J. Targeting Breast Cancer Cells Using Surface Marker EphA2 and Claudin3/4
In one particular example, the protoxin and protoxin activator fusion proteins of the invention were directed towards breast cancer cells expressing EphA3 and claudin3/4.
Construction of a DTGrB-CCPE Fusion Gene
The translocation domain and catalytic domain of DT from the DTGrB-anti-CD5 gene was cloned into pBAD/D-TOPO-vector (Invitrogen) that contains a His-Patch Thioredoxin. A factor Xa site was also introduced directly upstream of the DT to provide an opportunity to later remove the thioredoxin front the fusion protein. The gene encoding C-CPE was synthesized (Genscript Corporation). The C-CPE insert containing a polyhistidine tag (H6) at C-terminus was ligated into the pBAD/D-TOPO-DT vector described above to generate the fusion gene. A TEV protease cleavage site was introduced using PCR based mutagenesis and Phusion™ High-Fidelity DNA Polymerase (New England Biolabs). The recognition site used was ELNYFQ↓G, and replaced the Factor Xa site (I-E-G-R) in the original construct.
Expression of DTGrB-CCPE
A one liter culture of E. coli containing the pBAD/D-TOPO-Trx-DTGrB-CCPE plasmid was grown to OD600=0.6 in LB containing ampicillan. The culture was induced with 0.02% arabinose at 18° C. overnight. Fusion protein was purified using Ni-NTA agarose resin (Qiagen) and dialyzed against PBS.

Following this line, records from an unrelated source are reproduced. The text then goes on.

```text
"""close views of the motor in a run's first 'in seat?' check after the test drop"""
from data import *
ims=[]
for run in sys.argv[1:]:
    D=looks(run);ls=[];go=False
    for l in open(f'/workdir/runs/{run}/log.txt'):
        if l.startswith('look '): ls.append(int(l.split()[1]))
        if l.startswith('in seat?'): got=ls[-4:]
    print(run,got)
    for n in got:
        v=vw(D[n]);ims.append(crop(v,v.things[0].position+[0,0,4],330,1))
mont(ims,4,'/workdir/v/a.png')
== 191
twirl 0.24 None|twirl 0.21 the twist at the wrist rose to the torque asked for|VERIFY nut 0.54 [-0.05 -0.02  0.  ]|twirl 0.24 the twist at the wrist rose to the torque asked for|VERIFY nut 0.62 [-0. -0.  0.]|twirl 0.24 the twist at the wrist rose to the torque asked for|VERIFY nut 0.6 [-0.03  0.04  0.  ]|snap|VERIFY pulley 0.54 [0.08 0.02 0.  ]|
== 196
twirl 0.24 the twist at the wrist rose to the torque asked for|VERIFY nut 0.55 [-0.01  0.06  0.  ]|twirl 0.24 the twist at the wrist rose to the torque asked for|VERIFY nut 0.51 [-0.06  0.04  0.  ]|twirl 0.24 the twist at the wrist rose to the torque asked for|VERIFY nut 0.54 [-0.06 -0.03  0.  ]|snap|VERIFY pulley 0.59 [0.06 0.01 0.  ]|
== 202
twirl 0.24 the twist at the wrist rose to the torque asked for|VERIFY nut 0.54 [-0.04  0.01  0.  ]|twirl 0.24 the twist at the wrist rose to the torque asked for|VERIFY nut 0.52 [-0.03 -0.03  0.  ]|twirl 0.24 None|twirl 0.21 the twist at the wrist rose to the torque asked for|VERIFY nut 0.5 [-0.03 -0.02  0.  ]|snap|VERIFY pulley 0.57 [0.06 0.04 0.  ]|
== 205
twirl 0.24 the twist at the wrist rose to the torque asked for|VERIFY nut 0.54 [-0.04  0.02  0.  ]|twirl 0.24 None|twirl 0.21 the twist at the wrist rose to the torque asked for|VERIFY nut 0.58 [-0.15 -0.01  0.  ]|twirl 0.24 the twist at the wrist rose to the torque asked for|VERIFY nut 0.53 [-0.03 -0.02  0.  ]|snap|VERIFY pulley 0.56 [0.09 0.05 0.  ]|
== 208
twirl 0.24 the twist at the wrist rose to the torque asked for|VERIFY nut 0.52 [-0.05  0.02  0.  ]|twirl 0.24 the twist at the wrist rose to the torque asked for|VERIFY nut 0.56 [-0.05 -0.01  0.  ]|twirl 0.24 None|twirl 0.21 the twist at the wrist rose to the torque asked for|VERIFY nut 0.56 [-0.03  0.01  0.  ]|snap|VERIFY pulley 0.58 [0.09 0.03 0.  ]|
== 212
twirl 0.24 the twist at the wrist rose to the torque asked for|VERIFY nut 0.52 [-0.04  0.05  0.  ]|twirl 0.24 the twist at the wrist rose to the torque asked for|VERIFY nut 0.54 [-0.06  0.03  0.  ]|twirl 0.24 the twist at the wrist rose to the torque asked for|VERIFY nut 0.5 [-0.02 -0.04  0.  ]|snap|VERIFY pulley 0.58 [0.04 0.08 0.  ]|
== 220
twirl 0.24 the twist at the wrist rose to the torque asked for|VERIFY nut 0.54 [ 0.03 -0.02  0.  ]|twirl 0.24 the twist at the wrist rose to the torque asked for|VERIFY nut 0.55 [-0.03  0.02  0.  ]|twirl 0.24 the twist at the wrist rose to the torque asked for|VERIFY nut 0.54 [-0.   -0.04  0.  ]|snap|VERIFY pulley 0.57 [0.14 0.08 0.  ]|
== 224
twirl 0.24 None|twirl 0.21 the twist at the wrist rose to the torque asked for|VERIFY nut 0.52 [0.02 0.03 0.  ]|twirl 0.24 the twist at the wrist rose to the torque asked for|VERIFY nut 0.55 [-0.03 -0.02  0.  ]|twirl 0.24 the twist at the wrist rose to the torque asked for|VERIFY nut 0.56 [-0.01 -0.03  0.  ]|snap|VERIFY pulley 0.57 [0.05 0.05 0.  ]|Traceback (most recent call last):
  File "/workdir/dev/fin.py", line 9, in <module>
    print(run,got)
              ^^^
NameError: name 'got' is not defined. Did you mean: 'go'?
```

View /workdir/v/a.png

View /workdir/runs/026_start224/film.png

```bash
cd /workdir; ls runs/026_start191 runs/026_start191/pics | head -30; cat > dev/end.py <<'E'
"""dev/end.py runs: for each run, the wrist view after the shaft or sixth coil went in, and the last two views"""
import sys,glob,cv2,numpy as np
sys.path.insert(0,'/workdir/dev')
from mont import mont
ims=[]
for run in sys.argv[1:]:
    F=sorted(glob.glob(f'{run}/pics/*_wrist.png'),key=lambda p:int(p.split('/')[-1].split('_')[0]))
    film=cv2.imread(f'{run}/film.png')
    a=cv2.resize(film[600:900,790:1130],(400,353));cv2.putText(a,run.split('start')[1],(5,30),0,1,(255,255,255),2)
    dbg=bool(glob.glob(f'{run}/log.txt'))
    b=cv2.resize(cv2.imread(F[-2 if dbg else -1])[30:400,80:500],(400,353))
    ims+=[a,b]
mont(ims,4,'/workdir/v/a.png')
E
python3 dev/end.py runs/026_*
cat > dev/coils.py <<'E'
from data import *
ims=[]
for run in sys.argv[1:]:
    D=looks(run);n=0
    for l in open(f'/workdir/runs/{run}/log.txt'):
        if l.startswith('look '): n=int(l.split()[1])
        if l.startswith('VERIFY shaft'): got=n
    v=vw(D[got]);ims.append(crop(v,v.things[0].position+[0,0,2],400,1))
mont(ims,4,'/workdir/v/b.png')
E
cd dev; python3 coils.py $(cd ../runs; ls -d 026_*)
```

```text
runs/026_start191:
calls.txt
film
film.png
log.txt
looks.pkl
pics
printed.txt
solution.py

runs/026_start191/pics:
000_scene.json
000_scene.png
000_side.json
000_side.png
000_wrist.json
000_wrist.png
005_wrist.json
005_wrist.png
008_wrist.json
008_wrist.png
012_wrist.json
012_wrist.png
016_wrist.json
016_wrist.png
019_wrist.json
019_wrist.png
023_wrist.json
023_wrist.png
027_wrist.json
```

TEV protease was used to remove the thioredoxin from the Trx-DTGrB-CCPE construct. The DTGrB-CCPE was purified from the TEV protease and the thioredoxin using an amylose resin column (New England Biolabs) followed by a Ni-NTA agarose column (Qiagen). The purified protein was dialyzed against PBS.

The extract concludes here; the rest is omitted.